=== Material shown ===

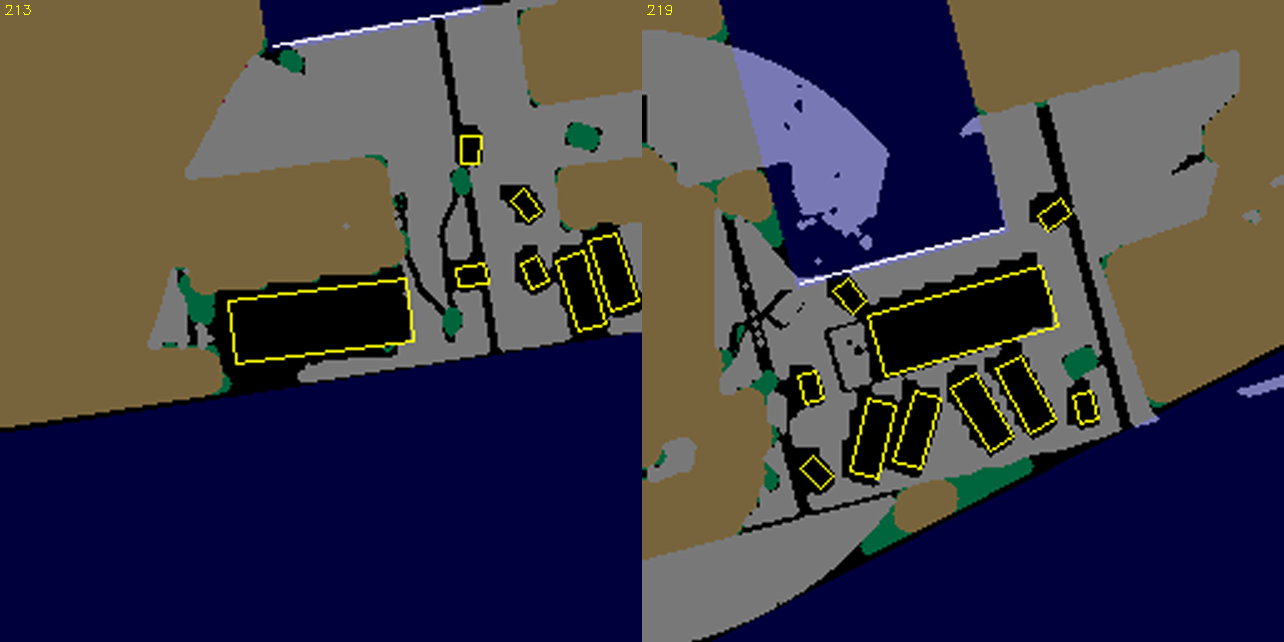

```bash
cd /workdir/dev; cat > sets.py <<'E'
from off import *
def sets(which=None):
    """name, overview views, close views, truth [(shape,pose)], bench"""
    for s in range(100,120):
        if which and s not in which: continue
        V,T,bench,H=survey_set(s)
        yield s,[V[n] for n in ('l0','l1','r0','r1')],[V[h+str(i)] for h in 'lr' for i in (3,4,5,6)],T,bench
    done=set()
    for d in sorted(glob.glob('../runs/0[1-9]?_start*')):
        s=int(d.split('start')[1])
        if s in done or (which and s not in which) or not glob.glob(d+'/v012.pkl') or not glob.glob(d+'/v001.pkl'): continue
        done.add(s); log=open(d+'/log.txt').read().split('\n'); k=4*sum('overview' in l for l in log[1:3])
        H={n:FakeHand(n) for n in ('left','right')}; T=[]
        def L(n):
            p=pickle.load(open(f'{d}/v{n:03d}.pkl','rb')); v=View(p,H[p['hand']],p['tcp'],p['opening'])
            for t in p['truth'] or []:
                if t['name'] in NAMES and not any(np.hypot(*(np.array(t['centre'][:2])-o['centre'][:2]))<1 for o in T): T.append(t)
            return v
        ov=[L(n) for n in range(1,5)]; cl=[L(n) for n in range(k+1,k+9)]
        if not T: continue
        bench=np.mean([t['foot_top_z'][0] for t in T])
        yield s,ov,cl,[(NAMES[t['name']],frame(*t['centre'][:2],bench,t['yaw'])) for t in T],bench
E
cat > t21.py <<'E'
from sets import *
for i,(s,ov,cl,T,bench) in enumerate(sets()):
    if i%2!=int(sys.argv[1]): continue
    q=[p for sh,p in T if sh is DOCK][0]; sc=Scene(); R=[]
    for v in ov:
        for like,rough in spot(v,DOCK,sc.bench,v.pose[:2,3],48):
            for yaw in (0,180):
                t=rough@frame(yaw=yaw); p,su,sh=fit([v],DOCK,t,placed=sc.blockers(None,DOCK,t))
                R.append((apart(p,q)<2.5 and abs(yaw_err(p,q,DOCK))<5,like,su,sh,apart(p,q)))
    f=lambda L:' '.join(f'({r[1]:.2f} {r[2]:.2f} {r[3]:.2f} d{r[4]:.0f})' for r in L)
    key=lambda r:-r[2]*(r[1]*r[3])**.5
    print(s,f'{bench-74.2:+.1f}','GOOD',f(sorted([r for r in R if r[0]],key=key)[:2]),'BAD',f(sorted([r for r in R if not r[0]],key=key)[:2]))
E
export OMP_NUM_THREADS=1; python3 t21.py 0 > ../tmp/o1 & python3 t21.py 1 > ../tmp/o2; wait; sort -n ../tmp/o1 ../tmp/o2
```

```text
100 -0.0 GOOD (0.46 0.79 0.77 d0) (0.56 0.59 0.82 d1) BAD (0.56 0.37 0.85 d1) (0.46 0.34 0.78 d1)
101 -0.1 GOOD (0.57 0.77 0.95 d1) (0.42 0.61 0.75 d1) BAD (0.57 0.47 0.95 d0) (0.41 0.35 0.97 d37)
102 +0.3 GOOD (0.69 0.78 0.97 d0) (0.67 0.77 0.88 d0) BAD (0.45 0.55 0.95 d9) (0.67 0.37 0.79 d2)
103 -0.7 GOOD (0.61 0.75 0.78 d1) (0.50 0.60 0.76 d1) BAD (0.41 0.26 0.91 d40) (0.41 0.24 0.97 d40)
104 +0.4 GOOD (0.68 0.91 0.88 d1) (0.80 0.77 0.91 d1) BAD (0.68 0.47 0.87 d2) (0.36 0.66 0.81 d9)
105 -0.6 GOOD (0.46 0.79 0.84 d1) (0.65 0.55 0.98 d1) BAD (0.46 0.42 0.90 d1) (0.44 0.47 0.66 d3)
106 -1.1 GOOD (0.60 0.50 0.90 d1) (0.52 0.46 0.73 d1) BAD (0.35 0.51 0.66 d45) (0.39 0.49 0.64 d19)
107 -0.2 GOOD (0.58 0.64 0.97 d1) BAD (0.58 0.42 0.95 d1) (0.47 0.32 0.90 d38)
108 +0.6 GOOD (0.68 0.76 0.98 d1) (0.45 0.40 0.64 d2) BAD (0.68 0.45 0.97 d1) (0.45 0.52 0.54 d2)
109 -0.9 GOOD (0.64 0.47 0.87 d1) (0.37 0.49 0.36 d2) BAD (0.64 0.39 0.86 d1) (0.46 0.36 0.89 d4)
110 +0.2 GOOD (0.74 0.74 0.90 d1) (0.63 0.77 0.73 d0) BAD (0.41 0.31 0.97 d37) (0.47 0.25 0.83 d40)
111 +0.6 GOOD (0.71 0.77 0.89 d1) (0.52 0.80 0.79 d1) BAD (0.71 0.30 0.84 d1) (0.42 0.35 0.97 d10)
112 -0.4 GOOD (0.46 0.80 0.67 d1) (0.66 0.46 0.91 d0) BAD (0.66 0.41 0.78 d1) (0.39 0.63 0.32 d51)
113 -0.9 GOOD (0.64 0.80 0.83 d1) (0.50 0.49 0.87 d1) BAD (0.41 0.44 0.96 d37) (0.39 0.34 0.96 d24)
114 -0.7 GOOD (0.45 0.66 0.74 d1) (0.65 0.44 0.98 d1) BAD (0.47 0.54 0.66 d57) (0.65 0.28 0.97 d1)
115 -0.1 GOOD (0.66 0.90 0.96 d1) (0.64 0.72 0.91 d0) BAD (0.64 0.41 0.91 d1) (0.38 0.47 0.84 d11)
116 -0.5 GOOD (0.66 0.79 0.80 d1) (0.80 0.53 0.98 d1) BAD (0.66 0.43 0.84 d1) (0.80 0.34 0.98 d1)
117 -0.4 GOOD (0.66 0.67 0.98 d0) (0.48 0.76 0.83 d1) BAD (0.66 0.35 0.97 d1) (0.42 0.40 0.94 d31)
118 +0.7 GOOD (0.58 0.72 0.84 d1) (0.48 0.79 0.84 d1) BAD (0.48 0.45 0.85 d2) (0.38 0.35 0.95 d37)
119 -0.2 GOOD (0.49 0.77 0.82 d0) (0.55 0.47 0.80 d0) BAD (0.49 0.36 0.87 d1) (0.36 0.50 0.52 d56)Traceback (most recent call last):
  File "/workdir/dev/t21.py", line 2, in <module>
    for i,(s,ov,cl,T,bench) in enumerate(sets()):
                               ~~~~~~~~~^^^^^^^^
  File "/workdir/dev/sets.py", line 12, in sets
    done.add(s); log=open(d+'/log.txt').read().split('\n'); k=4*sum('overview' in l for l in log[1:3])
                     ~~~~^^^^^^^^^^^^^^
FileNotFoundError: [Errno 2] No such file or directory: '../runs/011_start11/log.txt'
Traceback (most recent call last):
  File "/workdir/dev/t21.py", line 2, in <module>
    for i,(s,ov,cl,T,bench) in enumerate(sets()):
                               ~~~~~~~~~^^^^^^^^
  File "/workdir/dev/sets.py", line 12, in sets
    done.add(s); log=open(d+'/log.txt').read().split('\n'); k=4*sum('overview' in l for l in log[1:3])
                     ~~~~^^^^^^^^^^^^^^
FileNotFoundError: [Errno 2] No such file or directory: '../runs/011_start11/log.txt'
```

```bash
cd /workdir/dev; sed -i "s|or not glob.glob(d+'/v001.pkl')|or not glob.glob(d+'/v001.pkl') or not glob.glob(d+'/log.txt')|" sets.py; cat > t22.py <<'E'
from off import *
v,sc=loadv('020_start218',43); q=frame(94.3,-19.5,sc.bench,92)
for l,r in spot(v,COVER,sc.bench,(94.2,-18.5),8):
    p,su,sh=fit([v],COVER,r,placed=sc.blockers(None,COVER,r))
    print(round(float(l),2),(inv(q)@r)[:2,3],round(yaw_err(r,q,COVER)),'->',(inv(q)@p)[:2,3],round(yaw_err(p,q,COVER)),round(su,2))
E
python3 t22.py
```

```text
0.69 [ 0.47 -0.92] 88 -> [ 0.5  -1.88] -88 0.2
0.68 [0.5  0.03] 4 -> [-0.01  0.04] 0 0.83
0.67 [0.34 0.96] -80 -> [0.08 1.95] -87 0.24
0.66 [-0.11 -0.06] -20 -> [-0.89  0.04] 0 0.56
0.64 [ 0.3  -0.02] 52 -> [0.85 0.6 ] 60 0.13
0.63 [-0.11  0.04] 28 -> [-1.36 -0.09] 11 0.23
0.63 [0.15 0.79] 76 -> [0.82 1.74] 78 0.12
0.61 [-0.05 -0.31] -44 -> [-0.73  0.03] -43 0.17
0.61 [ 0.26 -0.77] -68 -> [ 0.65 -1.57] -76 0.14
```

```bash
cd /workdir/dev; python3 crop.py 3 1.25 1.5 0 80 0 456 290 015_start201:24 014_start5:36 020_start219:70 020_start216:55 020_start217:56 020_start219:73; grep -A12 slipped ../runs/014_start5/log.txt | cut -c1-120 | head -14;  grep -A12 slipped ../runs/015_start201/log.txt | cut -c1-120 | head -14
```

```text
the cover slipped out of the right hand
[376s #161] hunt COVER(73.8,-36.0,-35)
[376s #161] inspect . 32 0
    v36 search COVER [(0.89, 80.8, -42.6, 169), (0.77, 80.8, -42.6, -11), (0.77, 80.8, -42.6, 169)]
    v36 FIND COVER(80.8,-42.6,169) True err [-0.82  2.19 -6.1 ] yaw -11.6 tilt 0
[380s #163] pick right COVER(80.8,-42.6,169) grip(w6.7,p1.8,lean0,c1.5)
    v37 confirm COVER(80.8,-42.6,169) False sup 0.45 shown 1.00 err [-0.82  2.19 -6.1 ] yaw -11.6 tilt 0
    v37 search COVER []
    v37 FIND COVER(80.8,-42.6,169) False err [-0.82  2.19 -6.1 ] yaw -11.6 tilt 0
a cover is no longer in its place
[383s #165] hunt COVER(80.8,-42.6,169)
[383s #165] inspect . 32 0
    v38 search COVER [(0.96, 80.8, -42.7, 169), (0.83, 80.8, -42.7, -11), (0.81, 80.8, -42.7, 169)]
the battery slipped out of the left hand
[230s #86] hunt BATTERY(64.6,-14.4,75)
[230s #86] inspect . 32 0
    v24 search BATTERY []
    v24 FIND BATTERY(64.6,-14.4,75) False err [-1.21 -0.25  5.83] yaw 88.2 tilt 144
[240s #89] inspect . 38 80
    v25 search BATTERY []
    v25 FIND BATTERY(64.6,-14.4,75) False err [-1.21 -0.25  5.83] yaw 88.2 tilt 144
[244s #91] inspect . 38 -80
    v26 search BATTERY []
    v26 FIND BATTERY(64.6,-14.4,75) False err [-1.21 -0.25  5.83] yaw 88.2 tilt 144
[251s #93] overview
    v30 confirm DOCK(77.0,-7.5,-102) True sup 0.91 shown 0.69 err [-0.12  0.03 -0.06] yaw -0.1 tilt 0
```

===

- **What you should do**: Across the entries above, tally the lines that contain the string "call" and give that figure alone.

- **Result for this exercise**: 2